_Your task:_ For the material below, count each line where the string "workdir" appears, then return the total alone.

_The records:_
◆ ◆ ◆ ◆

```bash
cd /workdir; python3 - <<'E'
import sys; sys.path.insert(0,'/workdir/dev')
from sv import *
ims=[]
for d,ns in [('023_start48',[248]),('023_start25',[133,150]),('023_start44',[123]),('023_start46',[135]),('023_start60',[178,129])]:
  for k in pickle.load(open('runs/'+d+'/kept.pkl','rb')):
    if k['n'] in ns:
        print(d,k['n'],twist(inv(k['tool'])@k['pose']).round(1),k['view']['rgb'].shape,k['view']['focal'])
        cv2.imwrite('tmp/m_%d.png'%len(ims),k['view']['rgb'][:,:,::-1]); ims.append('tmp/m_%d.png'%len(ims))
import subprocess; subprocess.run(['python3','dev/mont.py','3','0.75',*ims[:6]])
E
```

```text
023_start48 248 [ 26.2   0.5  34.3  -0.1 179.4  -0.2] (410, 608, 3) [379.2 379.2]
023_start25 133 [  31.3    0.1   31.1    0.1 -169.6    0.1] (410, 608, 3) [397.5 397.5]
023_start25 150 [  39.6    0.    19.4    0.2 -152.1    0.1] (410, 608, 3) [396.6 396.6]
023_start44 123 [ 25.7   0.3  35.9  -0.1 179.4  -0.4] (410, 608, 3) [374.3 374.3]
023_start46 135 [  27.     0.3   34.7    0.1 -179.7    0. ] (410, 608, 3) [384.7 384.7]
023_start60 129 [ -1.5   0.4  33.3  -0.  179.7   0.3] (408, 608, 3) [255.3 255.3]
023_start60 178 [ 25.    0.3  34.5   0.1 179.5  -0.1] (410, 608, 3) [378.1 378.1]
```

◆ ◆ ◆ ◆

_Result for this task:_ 2